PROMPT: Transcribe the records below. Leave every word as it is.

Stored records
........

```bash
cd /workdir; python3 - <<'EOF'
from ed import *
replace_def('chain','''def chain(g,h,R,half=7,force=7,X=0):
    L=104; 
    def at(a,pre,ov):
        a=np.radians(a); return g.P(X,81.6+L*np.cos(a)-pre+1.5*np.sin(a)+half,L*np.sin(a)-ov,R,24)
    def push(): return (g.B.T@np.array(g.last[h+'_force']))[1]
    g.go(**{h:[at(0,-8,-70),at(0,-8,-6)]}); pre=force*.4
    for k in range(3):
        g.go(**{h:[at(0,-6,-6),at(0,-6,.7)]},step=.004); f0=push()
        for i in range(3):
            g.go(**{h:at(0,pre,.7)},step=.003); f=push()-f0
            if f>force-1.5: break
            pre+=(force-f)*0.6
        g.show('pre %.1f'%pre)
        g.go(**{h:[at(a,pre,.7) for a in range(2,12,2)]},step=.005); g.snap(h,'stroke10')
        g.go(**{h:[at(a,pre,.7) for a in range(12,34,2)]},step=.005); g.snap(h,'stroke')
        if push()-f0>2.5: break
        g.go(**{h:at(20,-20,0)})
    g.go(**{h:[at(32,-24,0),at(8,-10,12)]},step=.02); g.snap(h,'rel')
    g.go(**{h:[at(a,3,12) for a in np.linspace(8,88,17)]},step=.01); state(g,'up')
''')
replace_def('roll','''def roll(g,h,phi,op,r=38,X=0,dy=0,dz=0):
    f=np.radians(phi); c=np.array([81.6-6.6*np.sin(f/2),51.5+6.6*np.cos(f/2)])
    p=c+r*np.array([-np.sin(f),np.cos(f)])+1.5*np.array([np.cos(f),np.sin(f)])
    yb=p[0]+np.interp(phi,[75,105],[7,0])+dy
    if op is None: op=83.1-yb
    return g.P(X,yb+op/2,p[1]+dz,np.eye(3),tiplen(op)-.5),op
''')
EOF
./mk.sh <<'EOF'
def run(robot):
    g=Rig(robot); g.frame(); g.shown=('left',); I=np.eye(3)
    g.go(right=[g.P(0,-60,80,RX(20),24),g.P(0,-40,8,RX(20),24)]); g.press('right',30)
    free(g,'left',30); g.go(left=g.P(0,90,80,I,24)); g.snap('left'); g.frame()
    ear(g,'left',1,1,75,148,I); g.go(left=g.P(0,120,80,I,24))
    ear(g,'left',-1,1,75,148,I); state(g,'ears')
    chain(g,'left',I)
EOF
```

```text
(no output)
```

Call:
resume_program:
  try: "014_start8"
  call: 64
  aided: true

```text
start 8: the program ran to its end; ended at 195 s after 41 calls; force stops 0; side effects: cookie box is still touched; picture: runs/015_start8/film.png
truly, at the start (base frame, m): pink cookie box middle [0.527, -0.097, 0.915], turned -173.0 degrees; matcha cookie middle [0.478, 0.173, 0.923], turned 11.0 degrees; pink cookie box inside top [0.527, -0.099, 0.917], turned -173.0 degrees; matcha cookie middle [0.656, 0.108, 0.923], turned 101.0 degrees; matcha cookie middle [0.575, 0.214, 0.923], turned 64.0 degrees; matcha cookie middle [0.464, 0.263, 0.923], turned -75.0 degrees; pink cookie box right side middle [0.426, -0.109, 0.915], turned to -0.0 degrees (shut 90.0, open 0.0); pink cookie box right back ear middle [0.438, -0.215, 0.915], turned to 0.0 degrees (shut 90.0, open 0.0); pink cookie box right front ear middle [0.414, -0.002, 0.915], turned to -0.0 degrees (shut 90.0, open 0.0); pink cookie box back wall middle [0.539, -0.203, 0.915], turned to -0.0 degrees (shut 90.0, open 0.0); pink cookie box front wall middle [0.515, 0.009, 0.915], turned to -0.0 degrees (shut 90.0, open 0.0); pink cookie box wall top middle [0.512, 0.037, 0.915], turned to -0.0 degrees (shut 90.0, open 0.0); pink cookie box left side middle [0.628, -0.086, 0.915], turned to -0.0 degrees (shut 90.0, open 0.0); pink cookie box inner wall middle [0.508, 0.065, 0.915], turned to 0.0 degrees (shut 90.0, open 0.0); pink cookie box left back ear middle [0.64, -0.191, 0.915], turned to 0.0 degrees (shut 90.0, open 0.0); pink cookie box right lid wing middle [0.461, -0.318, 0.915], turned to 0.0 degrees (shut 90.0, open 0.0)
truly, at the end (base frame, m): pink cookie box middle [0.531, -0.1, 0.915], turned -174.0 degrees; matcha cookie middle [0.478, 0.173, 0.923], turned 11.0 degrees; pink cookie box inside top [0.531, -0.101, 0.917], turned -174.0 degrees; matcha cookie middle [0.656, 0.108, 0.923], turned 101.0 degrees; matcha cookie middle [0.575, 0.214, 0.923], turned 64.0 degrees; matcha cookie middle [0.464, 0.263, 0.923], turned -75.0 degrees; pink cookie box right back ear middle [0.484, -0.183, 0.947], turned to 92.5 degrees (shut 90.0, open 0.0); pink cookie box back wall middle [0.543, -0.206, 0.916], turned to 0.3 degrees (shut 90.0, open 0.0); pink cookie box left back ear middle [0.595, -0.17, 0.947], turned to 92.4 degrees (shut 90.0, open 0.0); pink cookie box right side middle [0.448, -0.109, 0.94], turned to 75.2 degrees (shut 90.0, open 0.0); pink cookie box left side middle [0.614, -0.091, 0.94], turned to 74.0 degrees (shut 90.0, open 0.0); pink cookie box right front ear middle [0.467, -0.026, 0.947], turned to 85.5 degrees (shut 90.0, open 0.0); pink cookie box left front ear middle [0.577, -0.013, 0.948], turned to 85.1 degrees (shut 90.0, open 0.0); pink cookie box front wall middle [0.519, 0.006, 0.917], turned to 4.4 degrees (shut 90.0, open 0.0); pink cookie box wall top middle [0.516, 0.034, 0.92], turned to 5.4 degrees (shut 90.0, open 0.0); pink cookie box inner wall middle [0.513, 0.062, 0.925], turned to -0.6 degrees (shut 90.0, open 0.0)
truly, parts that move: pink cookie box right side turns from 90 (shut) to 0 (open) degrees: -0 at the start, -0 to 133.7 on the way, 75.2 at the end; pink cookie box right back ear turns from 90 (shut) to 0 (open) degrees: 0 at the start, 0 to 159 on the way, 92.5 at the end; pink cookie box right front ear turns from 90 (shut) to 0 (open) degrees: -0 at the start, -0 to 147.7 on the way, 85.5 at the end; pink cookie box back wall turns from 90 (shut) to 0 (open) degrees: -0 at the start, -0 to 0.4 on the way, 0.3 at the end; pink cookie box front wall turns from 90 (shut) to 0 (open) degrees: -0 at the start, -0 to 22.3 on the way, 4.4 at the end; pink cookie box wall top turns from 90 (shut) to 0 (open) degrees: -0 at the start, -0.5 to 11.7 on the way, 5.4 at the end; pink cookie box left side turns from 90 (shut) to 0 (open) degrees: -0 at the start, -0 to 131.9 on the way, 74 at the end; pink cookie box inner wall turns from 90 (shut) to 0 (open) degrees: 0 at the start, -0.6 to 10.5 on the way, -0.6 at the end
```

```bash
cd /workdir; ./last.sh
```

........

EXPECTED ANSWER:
```bash
cd /workdir; python3 - <<'EOF'
from ed import *
replace_def('chain','''def chain(g,h,R,half=7,force=7,X=0):
    L=104; 
    def at(a,pre,ov):
        a=np.radians(a); return g.P(X,81.6+L*np.cos(a)-pre+1.5*np.sin(a)+half,L*np.sin(a)-ov,R,24)
    def push(): return (g.B.T@np.array(g.last[h+'_force']))[1]
    g.go(**{h:[at(0,-8,-70),at(0,-8,-6)]}); pre=force*.4
    for k in range(3):
        g.go(**{h:[at(0,-6,-6),at(0,-6,.7)]},step=.004); f0=push()
        for i in range(3):
            g.go(**{h:at(0,pre,.7)},step=.003); f=push()-f0
            if f>force-1.5: break
            pre+=(force-f)*0.6
        g.show('pre %.1f'%pre)
        g.go(**{h:[at(a,pre,.7) for a in range(2,12,2)]},step=.005); g.snap(h,'stroke10')
        g.go(**{h:[at(a,pre,.7) for a in range(12,34,2)]},step=.005); g.snap(h,'stroke')
        if push()-f0>2.5: break
        g.go(**{h:at(20,-20,0)})
    g.go(**{h:[at(32,-24,0),at(8,-10,12)]},step=.02); g.snap(h,'rel')
    g.go(**{h:[at(a,3,12) for a in np.linspace(8,88,17)]},step=.01); state(g,'up')
''')
replace_def('roll','''def roll(g,h,phi,op,r=38,X=0,dy=0,dz=0):
    f=np.radians(phi); c=np.array([81.6-6.6*np.sin(f/2),51.5+6.6*np.cos(f/2)])
    p=c+r*np.array([-np.sin(f),np.cos(f)])+1.5*np.array([np.cos(f),np.sin(f)])
    yb=p[0]+np.interp(phi,[75,105],[7,0])+dy
    if op is None: op=83.1-yb
    return g.P(X,yb+op/2,p[1]+dz,np.eye(3),tiplen(op)-.5),op
''')
EOF
./mk.sh <<'EOF'
def run(robot):
    g=Rig(robot); g.frame(); g.shown=('left',); I=np.eye(3)
    g.go(right=[g.P(0,-60,80,RX(20),24),g.P(0,-40,8,RX(20),24)]); g.press('right',30)
    free(g,'left',30); g.go(left=g.P(0,90,80,I,24)); g.snap('left'); g.frame()
    ear(g,'left',1,1,75,148,I); g.go(left=g.P(0,120,80,I,24))
    ear(g,'left',-1,1,75,148,I); state(g,'ears')
    chain(g,'left',I)
EOF
```

```text
(no output)
```

Call:
resume_program:
  try: "014_start8"
  call: 64
  aided: true

```text
start 8: the program ran to its end; ended at 195 s after 41 calls; force stops 0; side effects: cookie box is still touched; picture: runs/015_start8/film.png
truly, at the start (base frame, m): pink cookie box middle [0.527, -0.097, 0.915], turned -173.0 degrees; matcha cookie middle [0.478, 0.173, 0.923], turned 11.0 degrees; pink cookie box inside top [0.527, -0.099, 0.917], turned -173.0 degrees; matcha cookie middle [0.656, 0.108, 0.923], turned 101.0 degrees; matcha cookie middle [0.575, 0.214, 0.923], turned 64.0 degrees; matcha cookie middle [0.464, 0.263, 0.923], turned -75.0 degrees; pink cookie box right side middle [0.426, -0.109, 0.915], turned to -0.0 degrees (shut 90.0, open 0.0); pink cookie box right back ear middle [0.438, -0.215, 0.915], turned to 0.0 degrees (shut 90.0, open 0.0); pink cookie box right front ear middle [0.414, -0.002, 0.915], turned to -0.0 degrees (shut 90.0, open 0.0); pink cookie box back wall middle [0.539, -0.203, 0.915], turned to -0.0 degrees (shut 90.0, open 0.0); pink cookie box front wall middle [0.515, 0.009, 0.915], turned to -0.0 degrees (shut 90.0, open 0.0); pink cookie box wall top middle [0.512, 0.037, 0.915], turned to -0.0 degrees (shut 90.0, open 0.0); pink cookie box left side middle [0.628, -0.086, 0.915], turned to -0.0 degrees (shut 90.0, open 0.0); pink cookie box inner wall middle [0.508, 0.065, 0.915], turned to 0.0 degrees (shut 90.0, open 0.0); pink cookie box left back ear middle [0.64, -0.191, 0.915], turned to 0.0 degrees (shut 90.0, open 0.0); pink cookie box right lid wing middle [0.461, -0.318, 0.915], turned to 0.0 degrees (shut 90.0, open 0.0)
truly, at the end (base frame, m): pink cookie box middle [0.531, -0.1, 0.915], turned -174.0 degrees; matcha cookie middle [0.478, 0.173, 0.923], turned 11.0 degrees; pink cookie box inside top [0.531, -0.101, 0.917], turned -174.0 degrees; matcha cookie middle [0.656, 0.108, 0.923], turned 101.0 degrees; matcha cookie middle [0.575, 0.214, 0.923], turned 64.0 degrees; matcha cookie middle [0.464, 0.263, 0.923], turned -75.0 degrees; pink cookie box right back ear middle [0.484, -0.183, 0.947], turned to 92.5 degrees (shut 90.0, open 0.0); pink cookie box back wall middle [0.543, -0.206, 0.916], turned to 0.3 degrees (shut 90.0, open 0.0); pink cookie box left back ear middle [0.595, -0.17, 0.947], turned to 92.4 degrees (shut 90.0, open 0.0); pink cookie box right side middle [0.448, -0.109, 0.94], turned to 75.2 degrees (shut 90.0, open 0.0); pink cookie box left side middle [0.614, -0.091, 0.94], turned to 74.0 degrees (shut 90.0, open 0.0); pink cookie box right front ear middle [0.467, -0.026, 0.947], turned to 85.5 degrees (shut 90.0, open 0.0); pink cookie box left front ear middle [0.577, -0.013, 0.948], turned to 85.1 degrees (shut 90.0, open 0.0); pink cookie box front wall middle [0.519, 0.006, 0.917], turned to 4.4 degrees (shut 90.0, open 0.0); pink cookie box wall top middle [0.516, 0.034, 0.92], turned to 5.4 degrees (shut 90.0, open 0.0); pink cookie box inner wall middle [0.513, 0.062, 0.925], turned to -0.6 degrees (shut 90.0, open 0.0)
truly, parts that move: pink cookie box right side turns from 90 (shut) to 0 (open) degrees: -0 at the start, -0 to 133.7 on the way, 75.2 at the end; pink cookie box right back ear turns from 90 (shut) to 0 (open) degrees: 0 at the start, 0 to 159 on the way, 92.5 at the end; pink cookie box right front ear turns from 90 (shut) to 0 (open) degrees: -0 at the start, -0 to 147.7 on the way, 85.5 at the end; pink cookie box back wall turns from 90 (shut) to 0 (open) degrees: -0 at the start, -0 to 0.4 on the way, 0.3 at the end; pink cookie box front wall turns from 90 (shut) to 0 (open) degrees: -0 at the start, -0 to 22.3 on the way, 4.4 at the end; pink cookie box wall top turns from 90 (shut) to 0 (open) degrees: -0 at the start, -0.5 to 11.7 on the way, 5.4 at the end; pink cookie box left side turns from 90 (shut) to 0 (open) degrees: -0 at the start, -0 to 131.9 on the way, 74 at the end; pink cookie box inner wall turns from 90 (shut) to 0 (open) degrees: 0 at the start, -0.6 to 10.5 on the way, -0.6 at the end
```

```bash
cd /workdir; ./last.sh
```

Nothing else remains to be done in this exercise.